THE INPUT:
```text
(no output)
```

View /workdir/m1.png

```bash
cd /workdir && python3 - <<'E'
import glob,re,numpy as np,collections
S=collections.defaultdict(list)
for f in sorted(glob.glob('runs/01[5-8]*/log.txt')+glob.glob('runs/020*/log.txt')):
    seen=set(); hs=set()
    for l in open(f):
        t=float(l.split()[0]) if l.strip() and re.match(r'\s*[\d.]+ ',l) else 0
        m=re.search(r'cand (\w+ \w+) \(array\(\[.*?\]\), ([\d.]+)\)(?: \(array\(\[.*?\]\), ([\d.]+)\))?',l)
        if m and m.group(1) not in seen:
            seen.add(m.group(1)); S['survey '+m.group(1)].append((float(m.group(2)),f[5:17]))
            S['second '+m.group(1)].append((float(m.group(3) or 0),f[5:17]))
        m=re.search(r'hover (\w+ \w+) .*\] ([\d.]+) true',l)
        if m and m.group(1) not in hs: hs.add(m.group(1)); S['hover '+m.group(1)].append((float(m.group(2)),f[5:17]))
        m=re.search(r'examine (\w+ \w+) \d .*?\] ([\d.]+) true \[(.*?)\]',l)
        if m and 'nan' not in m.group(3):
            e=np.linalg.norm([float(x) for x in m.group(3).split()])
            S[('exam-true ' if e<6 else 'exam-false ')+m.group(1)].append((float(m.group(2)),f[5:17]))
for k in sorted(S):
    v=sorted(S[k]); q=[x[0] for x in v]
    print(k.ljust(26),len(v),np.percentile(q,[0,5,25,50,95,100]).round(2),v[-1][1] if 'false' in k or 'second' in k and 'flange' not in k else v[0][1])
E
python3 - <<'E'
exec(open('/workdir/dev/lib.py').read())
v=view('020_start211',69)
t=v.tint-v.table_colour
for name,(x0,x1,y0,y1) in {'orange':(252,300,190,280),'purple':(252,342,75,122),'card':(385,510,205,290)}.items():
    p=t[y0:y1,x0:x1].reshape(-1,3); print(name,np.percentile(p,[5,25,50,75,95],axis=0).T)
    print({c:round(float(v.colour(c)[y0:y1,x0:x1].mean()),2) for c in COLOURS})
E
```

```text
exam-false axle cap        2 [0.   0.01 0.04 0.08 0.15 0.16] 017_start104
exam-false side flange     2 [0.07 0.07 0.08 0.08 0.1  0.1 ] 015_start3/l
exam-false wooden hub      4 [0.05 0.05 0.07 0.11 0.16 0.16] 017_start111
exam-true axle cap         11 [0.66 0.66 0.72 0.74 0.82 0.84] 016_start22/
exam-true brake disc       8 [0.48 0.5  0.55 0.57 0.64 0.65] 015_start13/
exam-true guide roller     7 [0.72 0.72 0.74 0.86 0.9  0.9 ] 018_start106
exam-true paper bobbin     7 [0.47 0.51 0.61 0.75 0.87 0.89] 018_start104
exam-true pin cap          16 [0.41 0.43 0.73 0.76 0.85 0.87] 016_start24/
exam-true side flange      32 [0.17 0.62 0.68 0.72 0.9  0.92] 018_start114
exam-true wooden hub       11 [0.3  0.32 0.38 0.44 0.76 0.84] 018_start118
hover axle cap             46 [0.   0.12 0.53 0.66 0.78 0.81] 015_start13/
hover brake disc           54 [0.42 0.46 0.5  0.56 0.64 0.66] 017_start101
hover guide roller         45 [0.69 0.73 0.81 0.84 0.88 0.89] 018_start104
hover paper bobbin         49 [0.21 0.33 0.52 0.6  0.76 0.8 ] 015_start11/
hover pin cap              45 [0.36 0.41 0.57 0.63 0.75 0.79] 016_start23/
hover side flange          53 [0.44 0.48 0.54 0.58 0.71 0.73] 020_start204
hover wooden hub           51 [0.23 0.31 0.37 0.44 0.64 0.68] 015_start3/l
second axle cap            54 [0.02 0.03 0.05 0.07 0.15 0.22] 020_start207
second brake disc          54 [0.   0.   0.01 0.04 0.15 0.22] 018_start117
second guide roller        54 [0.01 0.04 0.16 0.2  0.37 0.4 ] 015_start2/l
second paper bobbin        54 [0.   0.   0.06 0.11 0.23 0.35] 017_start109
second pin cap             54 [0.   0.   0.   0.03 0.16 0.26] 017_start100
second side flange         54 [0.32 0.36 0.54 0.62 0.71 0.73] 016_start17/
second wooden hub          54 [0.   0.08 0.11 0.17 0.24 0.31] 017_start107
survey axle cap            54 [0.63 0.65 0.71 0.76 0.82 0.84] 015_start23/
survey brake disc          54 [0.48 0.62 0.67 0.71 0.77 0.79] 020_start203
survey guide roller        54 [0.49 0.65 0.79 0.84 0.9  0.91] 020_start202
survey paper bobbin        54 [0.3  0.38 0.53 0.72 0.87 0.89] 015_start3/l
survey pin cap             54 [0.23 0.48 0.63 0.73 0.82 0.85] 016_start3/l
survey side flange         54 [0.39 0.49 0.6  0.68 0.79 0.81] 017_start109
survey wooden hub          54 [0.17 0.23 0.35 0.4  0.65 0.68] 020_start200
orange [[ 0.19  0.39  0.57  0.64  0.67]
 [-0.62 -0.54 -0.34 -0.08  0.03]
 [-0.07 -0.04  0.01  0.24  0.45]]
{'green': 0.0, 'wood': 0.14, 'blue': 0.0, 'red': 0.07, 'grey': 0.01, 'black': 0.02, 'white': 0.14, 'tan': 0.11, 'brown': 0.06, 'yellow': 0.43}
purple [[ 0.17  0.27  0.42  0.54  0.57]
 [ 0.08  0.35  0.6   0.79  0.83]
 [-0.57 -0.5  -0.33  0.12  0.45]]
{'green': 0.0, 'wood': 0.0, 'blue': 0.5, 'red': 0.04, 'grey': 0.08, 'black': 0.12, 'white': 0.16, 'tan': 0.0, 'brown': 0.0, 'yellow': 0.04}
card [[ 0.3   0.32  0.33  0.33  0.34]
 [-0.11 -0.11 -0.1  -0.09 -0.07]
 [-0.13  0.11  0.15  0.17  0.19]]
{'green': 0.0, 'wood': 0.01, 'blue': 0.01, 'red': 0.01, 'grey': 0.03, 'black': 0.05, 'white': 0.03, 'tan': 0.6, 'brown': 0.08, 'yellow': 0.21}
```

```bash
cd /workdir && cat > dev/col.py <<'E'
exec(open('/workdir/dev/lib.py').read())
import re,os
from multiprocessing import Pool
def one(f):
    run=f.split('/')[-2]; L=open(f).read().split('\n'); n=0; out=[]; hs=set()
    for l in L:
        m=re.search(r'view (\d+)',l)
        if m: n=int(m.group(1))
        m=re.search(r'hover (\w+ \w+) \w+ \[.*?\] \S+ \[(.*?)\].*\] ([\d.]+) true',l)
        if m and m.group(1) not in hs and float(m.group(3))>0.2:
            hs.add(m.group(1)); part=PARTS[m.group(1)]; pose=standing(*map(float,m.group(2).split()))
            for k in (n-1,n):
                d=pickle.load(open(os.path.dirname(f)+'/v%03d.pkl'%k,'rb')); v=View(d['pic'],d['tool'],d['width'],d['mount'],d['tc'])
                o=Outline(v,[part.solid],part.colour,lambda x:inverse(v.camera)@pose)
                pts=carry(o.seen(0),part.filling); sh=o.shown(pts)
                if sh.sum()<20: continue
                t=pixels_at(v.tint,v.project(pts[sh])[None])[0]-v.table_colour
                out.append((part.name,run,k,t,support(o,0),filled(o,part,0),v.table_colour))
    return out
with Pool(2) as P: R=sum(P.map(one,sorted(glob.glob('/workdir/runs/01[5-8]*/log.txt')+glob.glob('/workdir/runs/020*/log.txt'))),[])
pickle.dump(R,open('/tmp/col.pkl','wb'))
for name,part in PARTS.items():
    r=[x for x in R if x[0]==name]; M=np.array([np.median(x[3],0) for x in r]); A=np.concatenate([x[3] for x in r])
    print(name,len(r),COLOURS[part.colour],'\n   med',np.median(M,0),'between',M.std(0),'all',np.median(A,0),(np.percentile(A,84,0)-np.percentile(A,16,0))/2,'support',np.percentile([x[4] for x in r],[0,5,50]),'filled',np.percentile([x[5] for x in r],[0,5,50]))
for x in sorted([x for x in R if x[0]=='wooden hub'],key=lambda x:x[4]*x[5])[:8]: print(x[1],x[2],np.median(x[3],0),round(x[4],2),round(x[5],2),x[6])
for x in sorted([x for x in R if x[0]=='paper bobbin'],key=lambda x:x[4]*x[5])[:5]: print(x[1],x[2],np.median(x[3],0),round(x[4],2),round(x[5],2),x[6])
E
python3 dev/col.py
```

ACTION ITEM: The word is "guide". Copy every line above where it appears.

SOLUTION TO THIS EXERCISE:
exam-true guide roller     7 [0.72 0.72 0.74 0.86 0.9  0.9 ] 018_start106
hover guide roller         45 [0.69 0.73 0.81 0.84 0.88 0.89] 018_start104
second guide roller        54 [0.01 0.04 0.16 0.2  0.37 0.4 ] 015_start2/l
survey guide roller        54 [0.49 0.65 0.79 0.84 0.9  0.91] 020_start202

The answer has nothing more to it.